For investors, particularly retail participants, this trend presents both opportunities and risks, though the positives appear more prominent. When companies list before reaching unicorn valuations, retail investors get the opportunity to participate in their growth journey at an earlier stage. In the past, a significant portion of value creation occurred in the private phase, benefiting PE and VC investors, leaving limited upside once companies eventually went public.

The increasing number of IPOs from mid-sized startups also adds diversification to the market, offering investors a broader set of choices. Moreover, once listed, these companies operate under greater public scrutiny, leading to improved transparency and governance standards. That said, investors must remain cautious. Many startups have reported losses for extended periods, making it essential to closely evaluate business models, financial health, and long-term growth prospects before investing.

What’s Next?

The IPO pipeline for new-age companies in 2026 appears as busy as the previous year. Companies such as PhonePe, Zepto, Oyo, boAt, Infra.Market, and Shadowfax are expected to collectively raise around Rs 50,000 crore from the public markets through a mix of fresh issues and offers for sale. This reinforces the idea that IPOs have become a key fundraising avenue for tech-led and digital-first businesses.

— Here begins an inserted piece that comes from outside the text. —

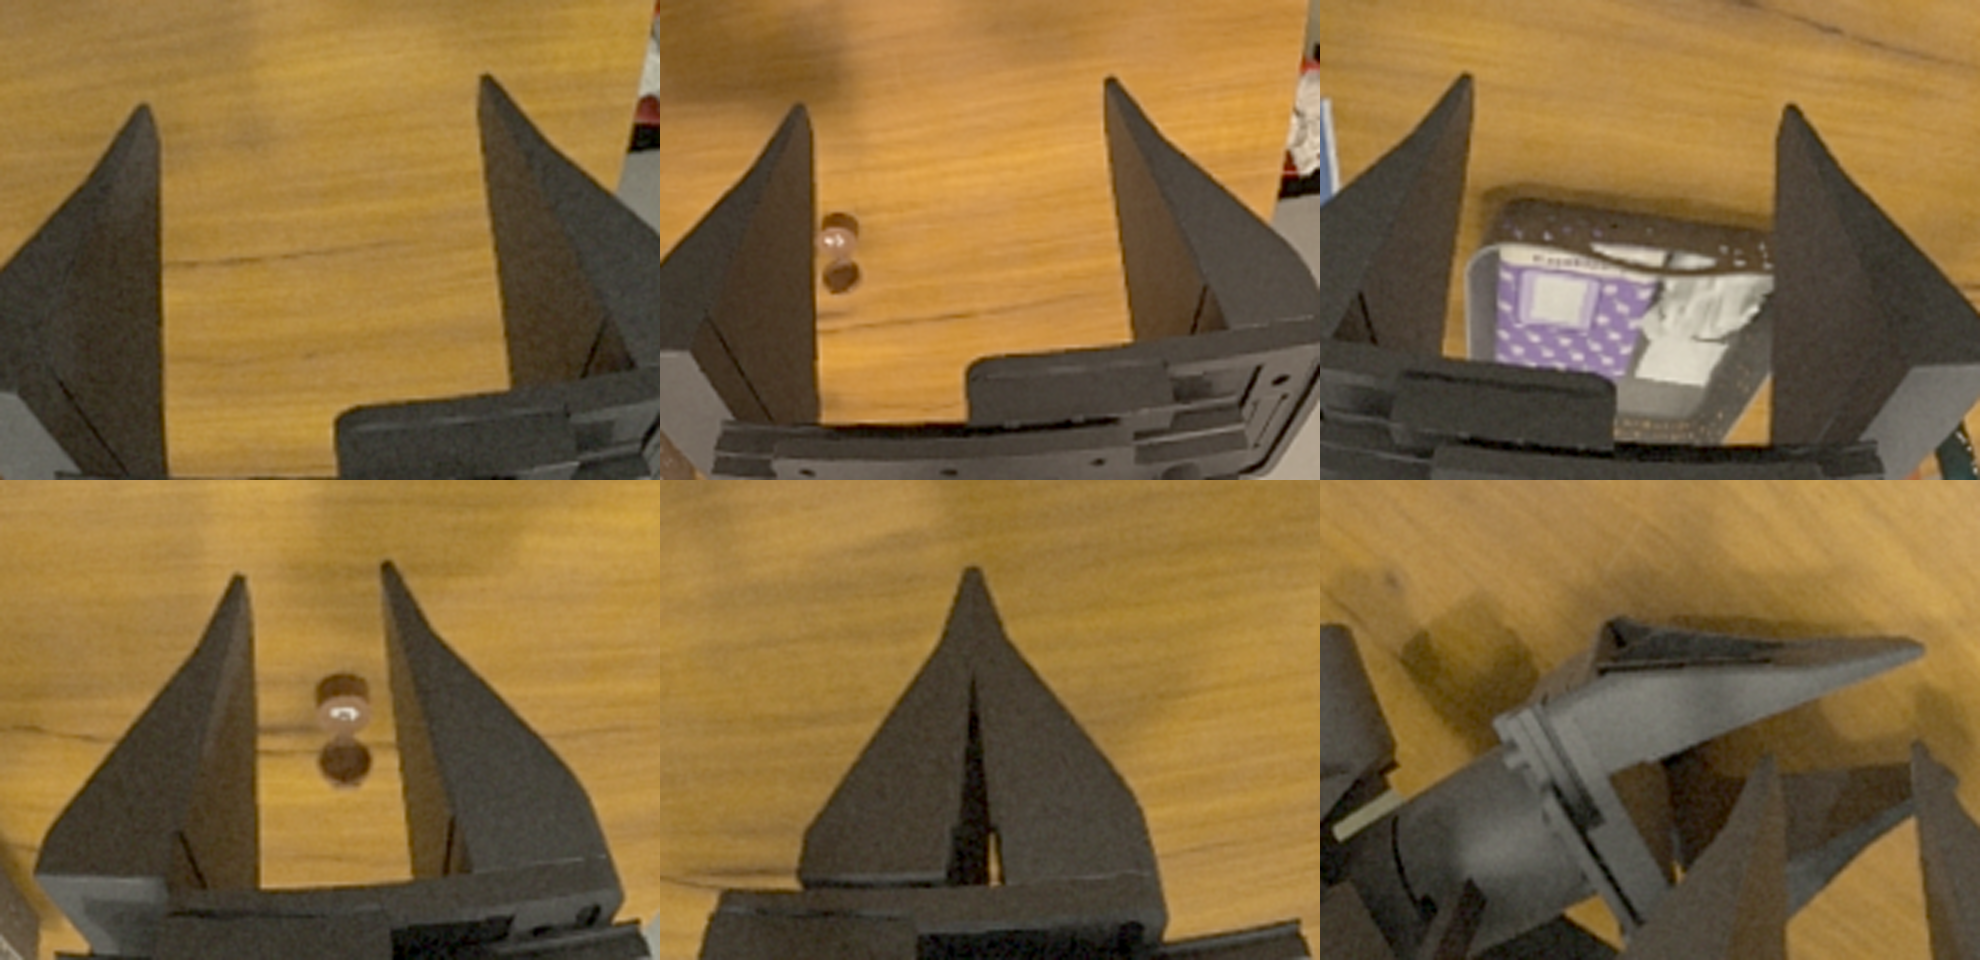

However, sustaining this momentum may prove challenging. Market participants believe that future IPO activity will largely depend on broader market conditions and investor risk appetite, especially for companies that are still loss-making or have only recently achieved profitability. Public market investors have become increasingly selective about valuations, cash flows, and post-listing performance. This heightened scrutiny is likely to further reinforce the importance of quality, discipline, and financial prudence in the 2026 IPO landscape.

*The companies mentioned in the article are for information purposes only. This is not investment advice.